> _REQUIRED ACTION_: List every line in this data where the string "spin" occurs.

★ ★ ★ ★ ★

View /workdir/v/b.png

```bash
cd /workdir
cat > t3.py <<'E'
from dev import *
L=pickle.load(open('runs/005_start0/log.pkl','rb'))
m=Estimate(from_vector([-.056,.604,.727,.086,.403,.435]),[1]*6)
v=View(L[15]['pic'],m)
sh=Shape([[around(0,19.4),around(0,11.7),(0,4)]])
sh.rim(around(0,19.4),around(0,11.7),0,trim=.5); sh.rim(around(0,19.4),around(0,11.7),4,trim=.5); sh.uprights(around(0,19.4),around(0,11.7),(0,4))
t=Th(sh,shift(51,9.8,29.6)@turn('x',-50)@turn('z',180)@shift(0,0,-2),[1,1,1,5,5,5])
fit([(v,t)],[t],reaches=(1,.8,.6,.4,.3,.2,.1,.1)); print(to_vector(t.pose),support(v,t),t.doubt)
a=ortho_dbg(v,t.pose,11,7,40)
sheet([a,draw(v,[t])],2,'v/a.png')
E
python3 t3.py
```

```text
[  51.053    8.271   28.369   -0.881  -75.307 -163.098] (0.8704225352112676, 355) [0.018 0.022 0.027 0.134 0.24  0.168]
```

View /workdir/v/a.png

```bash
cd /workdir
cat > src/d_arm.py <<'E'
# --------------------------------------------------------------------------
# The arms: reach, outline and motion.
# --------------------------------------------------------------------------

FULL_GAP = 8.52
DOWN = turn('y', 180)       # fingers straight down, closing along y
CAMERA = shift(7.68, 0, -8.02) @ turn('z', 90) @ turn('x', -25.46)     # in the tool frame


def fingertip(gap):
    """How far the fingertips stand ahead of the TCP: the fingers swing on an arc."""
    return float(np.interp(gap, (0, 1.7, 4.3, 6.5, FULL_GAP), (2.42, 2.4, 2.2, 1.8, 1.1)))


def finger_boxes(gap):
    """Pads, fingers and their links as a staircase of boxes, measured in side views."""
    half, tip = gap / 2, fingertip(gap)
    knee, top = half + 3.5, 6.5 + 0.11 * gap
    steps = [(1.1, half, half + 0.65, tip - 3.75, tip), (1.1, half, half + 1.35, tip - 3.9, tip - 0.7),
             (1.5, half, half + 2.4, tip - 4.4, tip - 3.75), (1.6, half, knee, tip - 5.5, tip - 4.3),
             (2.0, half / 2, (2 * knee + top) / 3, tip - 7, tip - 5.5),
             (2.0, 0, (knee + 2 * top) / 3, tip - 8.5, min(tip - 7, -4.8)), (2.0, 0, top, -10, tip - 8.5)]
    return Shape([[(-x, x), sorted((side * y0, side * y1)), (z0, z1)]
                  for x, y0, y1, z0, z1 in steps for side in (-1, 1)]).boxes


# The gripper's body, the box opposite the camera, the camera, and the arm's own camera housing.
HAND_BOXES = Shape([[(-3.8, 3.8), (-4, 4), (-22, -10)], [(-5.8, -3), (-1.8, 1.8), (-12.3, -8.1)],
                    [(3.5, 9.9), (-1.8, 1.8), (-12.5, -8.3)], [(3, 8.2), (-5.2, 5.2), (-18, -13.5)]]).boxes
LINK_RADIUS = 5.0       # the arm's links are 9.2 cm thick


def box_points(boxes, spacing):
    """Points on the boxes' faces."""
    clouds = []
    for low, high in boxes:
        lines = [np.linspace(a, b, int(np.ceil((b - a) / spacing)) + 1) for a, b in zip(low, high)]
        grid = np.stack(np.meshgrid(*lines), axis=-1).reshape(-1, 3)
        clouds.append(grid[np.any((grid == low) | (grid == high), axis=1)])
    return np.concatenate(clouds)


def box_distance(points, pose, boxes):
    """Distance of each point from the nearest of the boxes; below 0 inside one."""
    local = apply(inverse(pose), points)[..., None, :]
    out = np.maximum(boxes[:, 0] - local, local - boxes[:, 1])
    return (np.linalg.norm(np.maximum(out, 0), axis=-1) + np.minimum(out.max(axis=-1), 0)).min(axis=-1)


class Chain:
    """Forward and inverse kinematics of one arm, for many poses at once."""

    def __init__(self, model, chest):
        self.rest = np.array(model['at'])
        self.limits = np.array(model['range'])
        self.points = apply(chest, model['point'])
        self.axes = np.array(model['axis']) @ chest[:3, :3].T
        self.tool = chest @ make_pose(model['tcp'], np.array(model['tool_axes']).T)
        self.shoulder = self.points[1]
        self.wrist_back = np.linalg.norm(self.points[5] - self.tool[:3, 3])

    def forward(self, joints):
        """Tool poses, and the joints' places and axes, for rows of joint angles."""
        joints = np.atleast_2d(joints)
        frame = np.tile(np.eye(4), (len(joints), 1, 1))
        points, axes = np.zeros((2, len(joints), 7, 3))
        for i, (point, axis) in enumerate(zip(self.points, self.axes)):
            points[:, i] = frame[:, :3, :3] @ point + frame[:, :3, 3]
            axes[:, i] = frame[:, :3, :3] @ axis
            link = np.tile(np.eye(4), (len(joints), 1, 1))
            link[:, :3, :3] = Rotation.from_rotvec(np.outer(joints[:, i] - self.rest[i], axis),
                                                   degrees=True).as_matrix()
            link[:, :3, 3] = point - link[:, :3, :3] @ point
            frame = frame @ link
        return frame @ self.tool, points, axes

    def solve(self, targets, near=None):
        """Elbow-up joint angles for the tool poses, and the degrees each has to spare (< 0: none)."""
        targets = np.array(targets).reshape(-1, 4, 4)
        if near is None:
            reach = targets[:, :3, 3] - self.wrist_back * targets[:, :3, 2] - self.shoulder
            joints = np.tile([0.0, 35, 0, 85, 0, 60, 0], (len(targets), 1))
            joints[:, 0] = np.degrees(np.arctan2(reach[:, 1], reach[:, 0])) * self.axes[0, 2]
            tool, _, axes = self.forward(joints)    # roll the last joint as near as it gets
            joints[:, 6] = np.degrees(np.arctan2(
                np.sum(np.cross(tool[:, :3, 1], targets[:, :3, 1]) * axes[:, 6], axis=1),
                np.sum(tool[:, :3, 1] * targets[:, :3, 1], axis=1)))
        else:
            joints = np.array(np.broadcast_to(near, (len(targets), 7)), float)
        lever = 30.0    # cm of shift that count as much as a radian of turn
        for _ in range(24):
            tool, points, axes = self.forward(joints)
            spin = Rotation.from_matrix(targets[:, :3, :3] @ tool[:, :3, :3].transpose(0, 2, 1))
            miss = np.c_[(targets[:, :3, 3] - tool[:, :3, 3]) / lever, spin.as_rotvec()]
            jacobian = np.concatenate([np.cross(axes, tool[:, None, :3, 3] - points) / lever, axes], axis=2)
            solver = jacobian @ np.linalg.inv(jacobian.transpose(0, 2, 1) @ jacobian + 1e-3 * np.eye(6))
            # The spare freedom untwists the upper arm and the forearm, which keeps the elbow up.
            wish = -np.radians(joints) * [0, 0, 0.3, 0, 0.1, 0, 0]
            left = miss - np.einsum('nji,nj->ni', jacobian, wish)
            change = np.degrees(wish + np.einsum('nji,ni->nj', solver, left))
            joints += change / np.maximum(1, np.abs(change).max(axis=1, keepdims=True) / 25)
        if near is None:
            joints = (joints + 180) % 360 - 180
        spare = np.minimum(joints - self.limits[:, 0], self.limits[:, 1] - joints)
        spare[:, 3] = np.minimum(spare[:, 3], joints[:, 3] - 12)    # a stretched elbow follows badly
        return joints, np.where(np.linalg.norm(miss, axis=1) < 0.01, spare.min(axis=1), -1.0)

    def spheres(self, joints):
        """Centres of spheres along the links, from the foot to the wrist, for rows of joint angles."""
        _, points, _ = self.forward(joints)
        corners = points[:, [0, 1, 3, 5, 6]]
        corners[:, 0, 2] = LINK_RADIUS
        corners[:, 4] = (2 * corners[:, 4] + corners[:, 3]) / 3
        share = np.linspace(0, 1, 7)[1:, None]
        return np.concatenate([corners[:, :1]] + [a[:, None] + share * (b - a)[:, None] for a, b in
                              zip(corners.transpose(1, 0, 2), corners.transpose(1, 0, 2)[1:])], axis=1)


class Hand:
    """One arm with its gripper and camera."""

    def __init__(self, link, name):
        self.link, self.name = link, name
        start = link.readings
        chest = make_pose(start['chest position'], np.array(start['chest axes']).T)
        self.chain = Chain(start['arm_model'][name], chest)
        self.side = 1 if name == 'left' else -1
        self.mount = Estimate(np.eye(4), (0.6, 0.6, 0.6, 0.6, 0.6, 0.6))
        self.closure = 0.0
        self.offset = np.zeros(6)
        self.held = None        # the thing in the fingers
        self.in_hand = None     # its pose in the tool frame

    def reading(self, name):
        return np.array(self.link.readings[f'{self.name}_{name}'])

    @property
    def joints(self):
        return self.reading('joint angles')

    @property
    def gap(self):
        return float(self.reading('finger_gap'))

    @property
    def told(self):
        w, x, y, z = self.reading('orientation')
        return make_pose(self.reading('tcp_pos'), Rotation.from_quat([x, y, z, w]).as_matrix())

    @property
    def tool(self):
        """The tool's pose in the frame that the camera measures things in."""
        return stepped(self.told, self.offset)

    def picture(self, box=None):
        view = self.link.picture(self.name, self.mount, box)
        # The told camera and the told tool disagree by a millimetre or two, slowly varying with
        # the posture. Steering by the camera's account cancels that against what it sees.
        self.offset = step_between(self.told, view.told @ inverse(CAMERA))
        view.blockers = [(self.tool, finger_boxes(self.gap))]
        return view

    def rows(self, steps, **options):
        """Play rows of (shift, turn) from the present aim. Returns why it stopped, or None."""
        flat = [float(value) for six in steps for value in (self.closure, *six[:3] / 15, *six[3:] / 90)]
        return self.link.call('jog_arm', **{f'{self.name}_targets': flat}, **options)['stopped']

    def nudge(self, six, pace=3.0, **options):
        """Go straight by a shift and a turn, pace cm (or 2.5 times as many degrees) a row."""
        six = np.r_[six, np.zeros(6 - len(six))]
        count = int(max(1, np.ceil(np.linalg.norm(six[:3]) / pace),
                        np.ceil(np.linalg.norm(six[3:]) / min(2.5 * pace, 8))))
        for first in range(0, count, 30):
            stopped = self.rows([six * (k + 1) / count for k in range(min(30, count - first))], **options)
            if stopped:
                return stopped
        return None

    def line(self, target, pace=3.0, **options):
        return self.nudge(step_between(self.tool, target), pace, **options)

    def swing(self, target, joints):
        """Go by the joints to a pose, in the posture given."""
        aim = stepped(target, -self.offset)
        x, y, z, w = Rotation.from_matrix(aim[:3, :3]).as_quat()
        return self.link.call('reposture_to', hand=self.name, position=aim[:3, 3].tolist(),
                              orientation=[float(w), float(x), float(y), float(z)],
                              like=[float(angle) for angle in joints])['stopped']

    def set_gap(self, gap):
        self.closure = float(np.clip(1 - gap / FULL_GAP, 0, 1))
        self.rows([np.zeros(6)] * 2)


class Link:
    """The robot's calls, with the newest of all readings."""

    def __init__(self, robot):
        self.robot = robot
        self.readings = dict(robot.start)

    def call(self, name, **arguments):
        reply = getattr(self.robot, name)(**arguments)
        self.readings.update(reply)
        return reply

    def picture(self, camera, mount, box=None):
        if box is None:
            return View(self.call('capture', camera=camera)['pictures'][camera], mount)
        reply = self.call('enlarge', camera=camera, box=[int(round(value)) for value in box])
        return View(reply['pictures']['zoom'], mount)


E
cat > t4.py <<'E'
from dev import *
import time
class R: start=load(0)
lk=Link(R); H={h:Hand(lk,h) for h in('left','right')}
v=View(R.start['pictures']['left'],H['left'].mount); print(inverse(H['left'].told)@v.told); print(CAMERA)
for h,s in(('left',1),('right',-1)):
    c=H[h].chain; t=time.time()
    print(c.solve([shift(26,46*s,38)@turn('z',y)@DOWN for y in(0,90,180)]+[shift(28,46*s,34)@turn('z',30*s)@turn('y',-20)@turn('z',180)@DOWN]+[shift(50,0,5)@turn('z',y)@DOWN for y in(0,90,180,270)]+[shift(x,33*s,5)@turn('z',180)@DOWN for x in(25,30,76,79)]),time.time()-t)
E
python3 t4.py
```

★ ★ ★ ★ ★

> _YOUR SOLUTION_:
            spin = Rotation.from_matrix(targets[:, :3, :3] @ tool[:, :3, :3].transpose(0, 2, 1))
            miss = np.c_[(targets[:, :3, 3] - tool[:, :3, 3]) / lever, spin.as_rotvec()]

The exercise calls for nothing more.